Yesterday morning someone decided to jump in front of the train on my route to work. After some delay, the train returned to Rotterdam and I decided to work from home rather than trying to reach Amsterdam via a different route.
I didn’t get upset during the delay and was curious about what this all meant for me. Well, I would find out later that day.
Late in the afternoon we received a request for a substantial translation, to be delivered before noon today. The lawyer in question suggested that we outsource the translation, but my colleague – thinking of his family and the fact that we may be made redundant as early as next September – suggested that we accept the assignment. At that moment my mind (persona?) went into overdrive.
On the bright side, I realized that the train incident had ensured that I worked from home, which now made it easy for me to start the translation right away without having to travel home first. But I also felt angry because it all got in the way of my plans and of course I felt fear that I wouldn’t be able to complete the translation on time, etc. etc. Each time my anger, fear and negative emotions came up, I processed them and that worked for a bit until I got angry all over again.
Intellectually, I know exactly what to do and believe me, no one wants to accept the things that come to me more than I do. I want to feel it, I want to feel the acceptance, the faith, the love, etc. I want it to be my normal state of being. I want to feel that it will all work out for me without having to through all the drama.
However, when something like this happens, it seems as if I have no control over my thoughts at all. I talk to them, telling them that I know better now and why don’t we both take the new approach. Of course, I’m doing so much better than let’s say a year ago, but I simply want to integrate this in my being. Not just knowing it intellectually, but feeling it.

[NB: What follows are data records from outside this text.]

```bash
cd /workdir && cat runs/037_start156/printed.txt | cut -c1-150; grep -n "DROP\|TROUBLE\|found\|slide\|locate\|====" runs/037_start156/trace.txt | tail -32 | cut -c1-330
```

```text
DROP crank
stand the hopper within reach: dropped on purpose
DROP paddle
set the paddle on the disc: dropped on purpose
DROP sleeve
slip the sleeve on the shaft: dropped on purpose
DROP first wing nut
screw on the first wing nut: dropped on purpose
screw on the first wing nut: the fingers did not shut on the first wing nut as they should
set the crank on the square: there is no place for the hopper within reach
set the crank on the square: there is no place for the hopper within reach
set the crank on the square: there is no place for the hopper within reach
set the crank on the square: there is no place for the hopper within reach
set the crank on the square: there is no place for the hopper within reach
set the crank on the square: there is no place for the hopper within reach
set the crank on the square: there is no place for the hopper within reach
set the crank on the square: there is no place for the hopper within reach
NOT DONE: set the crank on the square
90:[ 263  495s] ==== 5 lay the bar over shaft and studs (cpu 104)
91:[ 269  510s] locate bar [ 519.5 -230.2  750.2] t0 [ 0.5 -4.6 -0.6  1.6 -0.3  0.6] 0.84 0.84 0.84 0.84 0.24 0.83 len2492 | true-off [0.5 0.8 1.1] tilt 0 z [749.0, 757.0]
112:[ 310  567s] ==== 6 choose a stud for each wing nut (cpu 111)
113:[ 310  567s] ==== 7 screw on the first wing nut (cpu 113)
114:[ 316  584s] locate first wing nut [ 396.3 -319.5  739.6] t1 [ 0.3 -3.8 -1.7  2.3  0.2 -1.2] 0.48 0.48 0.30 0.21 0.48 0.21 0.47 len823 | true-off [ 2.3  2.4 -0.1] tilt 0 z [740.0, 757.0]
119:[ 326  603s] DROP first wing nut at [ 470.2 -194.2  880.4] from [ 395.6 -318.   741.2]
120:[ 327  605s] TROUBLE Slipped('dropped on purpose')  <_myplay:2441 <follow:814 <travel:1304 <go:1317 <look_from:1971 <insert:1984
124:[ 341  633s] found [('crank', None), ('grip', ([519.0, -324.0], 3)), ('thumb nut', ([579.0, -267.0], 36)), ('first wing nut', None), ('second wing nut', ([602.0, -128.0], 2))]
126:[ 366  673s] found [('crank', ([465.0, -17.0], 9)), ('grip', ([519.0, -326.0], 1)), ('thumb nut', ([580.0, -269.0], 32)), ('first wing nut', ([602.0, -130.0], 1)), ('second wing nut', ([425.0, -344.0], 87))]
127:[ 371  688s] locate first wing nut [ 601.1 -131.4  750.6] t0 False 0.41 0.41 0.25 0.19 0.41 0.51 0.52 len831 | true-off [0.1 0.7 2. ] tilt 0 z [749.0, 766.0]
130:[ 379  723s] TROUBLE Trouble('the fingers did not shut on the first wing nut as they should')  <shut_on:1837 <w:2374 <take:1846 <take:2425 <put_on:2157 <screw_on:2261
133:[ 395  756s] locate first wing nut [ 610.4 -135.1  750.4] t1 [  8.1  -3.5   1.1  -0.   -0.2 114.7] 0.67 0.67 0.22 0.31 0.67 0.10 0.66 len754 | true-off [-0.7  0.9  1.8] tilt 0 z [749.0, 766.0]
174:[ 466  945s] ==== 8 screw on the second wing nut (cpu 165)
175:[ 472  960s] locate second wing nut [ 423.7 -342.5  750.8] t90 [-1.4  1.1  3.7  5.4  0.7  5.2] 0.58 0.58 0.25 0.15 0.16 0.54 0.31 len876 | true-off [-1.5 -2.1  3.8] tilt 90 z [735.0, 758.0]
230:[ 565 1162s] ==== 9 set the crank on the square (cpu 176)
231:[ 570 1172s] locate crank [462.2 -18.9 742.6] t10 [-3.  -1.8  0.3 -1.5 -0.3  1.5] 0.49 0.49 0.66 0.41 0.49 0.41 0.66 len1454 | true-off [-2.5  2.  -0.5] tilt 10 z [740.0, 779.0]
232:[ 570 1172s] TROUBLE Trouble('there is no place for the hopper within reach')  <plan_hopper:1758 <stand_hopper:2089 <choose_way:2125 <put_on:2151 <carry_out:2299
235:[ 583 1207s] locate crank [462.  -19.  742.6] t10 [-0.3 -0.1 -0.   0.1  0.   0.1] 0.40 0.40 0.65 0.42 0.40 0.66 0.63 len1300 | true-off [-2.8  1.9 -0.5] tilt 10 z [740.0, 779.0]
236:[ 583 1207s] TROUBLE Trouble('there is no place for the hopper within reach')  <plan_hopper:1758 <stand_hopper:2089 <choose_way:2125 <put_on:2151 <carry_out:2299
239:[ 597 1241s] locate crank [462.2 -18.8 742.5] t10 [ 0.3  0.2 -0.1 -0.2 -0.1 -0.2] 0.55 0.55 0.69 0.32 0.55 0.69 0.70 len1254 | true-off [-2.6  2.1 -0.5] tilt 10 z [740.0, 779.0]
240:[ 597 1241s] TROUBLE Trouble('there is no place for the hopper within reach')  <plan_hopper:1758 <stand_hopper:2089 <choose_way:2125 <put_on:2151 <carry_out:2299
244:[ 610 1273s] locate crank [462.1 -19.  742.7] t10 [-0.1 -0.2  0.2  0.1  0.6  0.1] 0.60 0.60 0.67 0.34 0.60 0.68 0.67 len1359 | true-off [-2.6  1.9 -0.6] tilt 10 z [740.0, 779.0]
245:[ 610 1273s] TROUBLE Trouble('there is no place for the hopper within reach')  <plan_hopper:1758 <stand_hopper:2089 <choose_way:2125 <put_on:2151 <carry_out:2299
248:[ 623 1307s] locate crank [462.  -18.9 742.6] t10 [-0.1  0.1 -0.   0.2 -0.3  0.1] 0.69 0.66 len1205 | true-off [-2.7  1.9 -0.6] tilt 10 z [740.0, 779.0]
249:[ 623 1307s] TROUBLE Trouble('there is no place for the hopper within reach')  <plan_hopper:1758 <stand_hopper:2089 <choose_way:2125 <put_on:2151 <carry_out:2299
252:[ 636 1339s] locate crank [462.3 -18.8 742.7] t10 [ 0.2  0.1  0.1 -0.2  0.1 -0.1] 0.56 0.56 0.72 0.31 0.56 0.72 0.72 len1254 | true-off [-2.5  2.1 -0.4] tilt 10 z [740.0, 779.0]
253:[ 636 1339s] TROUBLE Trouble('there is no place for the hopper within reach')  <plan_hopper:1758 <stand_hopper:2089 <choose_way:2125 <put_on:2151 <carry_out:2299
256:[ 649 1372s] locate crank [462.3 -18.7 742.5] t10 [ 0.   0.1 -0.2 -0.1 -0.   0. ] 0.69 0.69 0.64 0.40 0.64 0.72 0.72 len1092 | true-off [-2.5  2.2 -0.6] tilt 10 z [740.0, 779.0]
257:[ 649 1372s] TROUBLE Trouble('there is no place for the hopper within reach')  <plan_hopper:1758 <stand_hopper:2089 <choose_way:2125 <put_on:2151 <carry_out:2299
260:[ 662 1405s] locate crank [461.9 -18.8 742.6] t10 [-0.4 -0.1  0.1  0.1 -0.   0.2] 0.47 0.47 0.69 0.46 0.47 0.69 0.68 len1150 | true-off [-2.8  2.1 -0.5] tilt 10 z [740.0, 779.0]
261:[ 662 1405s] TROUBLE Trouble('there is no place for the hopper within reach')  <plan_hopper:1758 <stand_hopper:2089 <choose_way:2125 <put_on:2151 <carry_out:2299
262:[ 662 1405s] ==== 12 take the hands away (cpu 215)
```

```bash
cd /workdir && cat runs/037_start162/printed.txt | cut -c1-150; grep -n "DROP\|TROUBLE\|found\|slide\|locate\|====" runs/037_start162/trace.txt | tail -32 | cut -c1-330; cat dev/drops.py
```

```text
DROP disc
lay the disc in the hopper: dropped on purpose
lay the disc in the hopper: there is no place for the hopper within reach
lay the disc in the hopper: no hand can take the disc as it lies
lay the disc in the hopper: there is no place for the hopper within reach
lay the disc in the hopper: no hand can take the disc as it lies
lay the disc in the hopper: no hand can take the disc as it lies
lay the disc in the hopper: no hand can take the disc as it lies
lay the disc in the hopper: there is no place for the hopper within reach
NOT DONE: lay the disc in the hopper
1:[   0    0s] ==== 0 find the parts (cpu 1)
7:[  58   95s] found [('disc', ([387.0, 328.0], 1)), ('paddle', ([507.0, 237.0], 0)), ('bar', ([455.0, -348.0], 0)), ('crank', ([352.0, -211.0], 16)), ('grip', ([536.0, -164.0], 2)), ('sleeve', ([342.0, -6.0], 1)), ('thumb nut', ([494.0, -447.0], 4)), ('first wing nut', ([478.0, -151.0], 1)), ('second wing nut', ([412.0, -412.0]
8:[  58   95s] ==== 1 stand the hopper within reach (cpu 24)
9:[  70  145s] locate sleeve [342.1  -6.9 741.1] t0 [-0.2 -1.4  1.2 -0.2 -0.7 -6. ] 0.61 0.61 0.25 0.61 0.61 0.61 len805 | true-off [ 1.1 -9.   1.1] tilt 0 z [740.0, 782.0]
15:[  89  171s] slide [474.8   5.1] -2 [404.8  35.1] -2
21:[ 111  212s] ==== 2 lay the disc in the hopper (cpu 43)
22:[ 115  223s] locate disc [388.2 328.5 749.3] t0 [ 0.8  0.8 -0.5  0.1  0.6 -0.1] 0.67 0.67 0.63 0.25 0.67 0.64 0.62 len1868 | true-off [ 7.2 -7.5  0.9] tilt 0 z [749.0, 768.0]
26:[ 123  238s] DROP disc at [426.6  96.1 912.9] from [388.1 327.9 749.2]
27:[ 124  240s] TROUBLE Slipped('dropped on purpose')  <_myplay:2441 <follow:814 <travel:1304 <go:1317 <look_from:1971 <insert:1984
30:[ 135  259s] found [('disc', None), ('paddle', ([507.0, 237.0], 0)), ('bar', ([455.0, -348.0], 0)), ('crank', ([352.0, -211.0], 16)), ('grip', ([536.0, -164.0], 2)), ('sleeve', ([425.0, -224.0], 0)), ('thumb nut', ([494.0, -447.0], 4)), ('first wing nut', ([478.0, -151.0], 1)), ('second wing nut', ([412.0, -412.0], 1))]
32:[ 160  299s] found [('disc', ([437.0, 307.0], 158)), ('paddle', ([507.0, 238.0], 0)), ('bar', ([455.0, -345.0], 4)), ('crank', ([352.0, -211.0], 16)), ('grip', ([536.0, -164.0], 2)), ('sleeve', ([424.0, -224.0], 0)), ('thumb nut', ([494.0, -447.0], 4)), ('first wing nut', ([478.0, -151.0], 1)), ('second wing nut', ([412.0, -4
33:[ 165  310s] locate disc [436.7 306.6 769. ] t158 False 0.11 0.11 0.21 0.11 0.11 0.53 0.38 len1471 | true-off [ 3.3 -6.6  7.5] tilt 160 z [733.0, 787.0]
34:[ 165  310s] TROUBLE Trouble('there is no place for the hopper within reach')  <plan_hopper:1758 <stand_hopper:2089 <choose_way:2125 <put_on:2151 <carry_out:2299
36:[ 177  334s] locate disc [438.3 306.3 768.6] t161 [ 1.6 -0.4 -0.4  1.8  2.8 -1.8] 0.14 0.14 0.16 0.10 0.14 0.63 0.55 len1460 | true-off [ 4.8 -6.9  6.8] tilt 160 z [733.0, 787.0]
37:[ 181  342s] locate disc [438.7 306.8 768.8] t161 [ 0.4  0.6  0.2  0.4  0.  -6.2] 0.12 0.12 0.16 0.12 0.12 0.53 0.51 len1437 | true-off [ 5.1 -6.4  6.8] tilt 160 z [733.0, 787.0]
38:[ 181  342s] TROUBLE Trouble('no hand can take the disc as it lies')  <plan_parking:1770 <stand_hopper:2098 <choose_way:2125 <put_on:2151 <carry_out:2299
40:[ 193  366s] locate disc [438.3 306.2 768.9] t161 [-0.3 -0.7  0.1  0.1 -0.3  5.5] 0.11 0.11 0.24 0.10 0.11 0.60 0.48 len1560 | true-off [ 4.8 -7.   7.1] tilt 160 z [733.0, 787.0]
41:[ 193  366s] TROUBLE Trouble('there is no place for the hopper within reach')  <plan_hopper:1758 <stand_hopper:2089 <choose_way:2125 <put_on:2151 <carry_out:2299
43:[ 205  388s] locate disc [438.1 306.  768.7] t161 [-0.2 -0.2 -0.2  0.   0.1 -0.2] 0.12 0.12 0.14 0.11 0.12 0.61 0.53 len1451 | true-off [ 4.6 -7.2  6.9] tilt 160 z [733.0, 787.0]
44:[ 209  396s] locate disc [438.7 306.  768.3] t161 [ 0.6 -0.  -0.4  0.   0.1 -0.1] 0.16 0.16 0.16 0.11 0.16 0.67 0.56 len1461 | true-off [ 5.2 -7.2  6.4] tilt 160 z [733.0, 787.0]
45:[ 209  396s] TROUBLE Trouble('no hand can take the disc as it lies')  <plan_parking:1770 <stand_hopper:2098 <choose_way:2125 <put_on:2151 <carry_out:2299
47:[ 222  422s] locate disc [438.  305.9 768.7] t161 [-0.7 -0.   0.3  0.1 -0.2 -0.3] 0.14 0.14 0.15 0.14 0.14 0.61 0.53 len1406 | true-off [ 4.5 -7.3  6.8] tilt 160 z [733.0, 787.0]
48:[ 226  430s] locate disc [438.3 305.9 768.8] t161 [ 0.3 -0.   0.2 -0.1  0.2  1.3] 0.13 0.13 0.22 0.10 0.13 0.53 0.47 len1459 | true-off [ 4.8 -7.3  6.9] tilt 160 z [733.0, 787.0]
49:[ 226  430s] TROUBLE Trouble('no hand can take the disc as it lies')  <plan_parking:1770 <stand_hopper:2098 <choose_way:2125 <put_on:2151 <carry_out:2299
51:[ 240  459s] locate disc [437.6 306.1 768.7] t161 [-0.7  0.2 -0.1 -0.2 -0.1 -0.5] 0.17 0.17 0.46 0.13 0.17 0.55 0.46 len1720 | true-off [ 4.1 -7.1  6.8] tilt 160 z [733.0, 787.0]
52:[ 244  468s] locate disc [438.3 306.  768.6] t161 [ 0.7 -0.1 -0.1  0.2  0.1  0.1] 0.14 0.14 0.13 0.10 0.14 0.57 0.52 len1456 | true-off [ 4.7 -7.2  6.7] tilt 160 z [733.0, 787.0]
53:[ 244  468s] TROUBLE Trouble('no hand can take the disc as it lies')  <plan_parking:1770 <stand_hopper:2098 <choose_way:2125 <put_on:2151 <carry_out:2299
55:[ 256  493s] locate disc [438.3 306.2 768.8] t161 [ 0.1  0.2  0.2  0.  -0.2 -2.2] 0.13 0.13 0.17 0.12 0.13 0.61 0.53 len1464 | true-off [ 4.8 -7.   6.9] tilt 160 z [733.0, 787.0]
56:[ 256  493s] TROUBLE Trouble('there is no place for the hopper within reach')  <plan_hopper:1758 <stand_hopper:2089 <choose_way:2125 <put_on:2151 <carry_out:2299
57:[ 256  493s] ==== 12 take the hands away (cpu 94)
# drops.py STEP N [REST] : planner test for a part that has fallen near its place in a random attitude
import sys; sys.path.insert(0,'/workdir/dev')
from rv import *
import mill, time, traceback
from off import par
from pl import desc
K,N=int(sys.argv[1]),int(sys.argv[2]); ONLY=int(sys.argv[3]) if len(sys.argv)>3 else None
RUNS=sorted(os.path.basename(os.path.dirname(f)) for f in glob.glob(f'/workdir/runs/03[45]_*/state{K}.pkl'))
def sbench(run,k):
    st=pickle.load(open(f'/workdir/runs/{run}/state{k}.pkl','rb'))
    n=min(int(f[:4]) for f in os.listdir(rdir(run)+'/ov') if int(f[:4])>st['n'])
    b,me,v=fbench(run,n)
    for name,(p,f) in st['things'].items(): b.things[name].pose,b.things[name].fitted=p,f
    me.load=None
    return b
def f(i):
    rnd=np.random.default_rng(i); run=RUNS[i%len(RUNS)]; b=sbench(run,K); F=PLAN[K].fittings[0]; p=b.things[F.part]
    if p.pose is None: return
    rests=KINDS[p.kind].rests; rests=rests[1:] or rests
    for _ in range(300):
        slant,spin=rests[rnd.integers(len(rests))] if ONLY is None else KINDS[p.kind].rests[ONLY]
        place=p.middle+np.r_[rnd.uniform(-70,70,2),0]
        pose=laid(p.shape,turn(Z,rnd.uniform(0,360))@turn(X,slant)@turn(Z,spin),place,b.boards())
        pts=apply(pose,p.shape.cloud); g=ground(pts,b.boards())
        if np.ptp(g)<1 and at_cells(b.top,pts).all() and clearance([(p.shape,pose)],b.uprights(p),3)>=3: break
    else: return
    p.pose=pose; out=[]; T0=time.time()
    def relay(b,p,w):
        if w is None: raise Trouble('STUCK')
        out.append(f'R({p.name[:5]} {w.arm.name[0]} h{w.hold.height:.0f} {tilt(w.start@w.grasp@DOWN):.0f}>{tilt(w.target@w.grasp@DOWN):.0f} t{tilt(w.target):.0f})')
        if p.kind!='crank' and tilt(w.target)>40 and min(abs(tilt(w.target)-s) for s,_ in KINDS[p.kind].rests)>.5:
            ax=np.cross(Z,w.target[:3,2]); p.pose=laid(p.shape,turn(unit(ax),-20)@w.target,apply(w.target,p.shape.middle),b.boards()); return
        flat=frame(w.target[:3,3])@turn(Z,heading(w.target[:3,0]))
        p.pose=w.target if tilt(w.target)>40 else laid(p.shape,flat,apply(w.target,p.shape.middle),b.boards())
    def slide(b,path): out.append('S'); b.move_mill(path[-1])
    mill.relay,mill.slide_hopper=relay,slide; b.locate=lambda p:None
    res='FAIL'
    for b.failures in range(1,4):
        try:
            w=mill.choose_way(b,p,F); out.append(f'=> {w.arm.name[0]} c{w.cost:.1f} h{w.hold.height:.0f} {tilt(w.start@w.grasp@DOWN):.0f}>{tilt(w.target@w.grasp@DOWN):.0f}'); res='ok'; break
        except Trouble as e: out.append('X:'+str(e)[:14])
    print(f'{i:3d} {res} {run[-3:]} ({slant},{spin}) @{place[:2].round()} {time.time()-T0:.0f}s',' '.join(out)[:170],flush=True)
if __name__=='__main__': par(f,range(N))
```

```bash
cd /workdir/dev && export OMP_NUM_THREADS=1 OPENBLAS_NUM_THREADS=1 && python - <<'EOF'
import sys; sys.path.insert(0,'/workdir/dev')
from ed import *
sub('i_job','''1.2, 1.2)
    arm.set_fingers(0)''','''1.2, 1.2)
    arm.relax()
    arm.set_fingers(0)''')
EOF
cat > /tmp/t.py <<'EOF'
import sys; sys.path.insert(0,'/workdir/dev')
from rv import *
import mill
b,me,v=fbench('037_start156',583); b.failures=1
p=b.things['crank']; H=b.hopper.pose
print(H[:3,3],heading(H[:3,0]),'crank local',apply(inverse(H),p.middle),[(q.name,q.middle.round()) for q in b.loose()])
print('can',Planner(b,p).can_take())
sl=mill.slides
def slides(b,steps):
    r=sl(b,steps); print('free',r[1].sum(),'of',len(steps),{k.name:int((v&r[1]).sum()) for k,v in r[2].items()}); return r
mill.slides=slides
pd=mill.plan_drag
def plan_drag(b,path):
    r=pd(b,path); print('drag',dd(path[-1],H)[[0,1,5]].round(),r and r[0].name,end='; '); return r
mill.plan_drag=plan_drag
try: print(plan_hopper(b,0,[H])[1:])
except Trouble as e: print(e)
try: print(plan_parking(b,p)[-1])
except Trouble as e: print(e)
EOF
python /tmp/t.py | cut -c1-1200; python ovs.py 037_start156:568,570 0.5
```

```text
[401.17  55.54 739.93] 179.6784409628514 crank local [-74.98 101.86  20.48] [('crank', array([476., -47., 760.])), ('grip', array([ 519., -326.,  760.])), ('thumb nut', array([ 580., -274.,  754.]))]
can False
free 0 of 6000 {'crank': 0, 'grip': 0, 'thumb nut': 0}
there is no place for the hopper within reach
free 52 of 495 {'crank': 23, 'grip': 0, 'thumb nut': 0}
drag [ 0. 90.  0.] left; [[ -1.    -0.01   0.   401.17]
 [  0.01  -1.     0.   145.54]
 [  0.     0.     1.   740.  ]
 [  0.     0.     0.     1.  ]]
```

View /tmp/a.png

Feeling light and easy, carefree and confident that the universe will deal with whatever happens for me.
I know there’s no wrong, but I wonder whether I’m taking the right approach here or am I just making things more difficult for myself. Can you shed some light on this?
Alette, who’s going to do the Bootcamp all over again next week!
You are taking the right approach. You felt negative emotion, which is due to a limiting belief. This is a manifestation event. You realize that the fear is irrational and so the urges to change the conditions will come naturally, because you have simply dipped into a lower emotional state of being. You talk to yourself in an empowering way and feel a bit better. But did you do the work to identify and process the limiting belief?
The limiting belief is that things should be different than they are and that if you do not do the work on time, your persona will take a hit and you will be considered by others to be incapable of doing your job. You believe that their opinion matters. It does not. Those beliefs are false and untrue and you can prove them to be false. You can find evidence that proves those limiting beliefs are not empowering and the fear you feel is an illusion.
If you cannot complete the work on time, what does it mean? That you are not a good translator? Of course not. You are a good translator. You are as good as you need to be. Nothing wrong is happening. Are you worried that the universe made a mistake on this one? Of course not. Now is your opportunity to shine. You feel fear and you wish things are different. That’s simply because you are looking at the situation from a limited perspective. From the higher perspective, everything is right. It’s just that you are having difficulty seeing how right it is.
Let’s imagine two different possible scenarios. The first is that this event came to prove something; either your team is no longer necessary to the firm and you will be made redundant, or your team is absolutely necessary to the firm and you cannot be made redundant. Either way, it’s for your highest good.
If you complete the translation on time, it will show that both of you are necessary to the ongoing business of the firm. They will point to this moment in time where both translators came together in order to complete the work at a crucial time, on time, when you were needed most. Who knows when another rush translation will be needed in the future. Can the firm really rely on outside assistance where they have little to no control over the quality and timeliness of the work? Absolutely not. And so your job is now more secure than ever.
However, if you cannot complete the work on time it will mean that you truly are not necessary to this firm and so the fact that you are going to be made redundant now becomes clearer. Congratulations! You are finally out of the job that you have disliked for so long. It will be an easy transition to something else entirely.
Maybe the fact that you felt fear in anticipation of the work and then completed it with ease, allows you to see that nothing can be given to you that you cannot handle. You now have a bit more confidence having processed a limiting belief. When things like this happen in the future, your manifestation event will be milder. You see, it is always working out for you.
Your issue, like so many others, is your resistance to negative emotion. That resistance causes you to play it small and to build up the intensity of your limiting beliefs rather than constantly and consistently reduce their intensity. You are either going to live a larger life processing an ever-growing list of limiting beliefs, or you are going to recede into a smaller and smaller life avoiding any occasion where a manifestation event might present itself. However, if you choose the more limited and smaller life, you will be living at odds with the intentions you set prior to your birth.
The question is not a matter of being completely easy with negative emotion or glossing over manifestation events, the idea is to live life boldly and embrace the challenge presented by your manifestation events. Get more comfortable being uncomfortable in new manifestation events and you will be moving to the life you intended to live. That’s a bigger life than you think.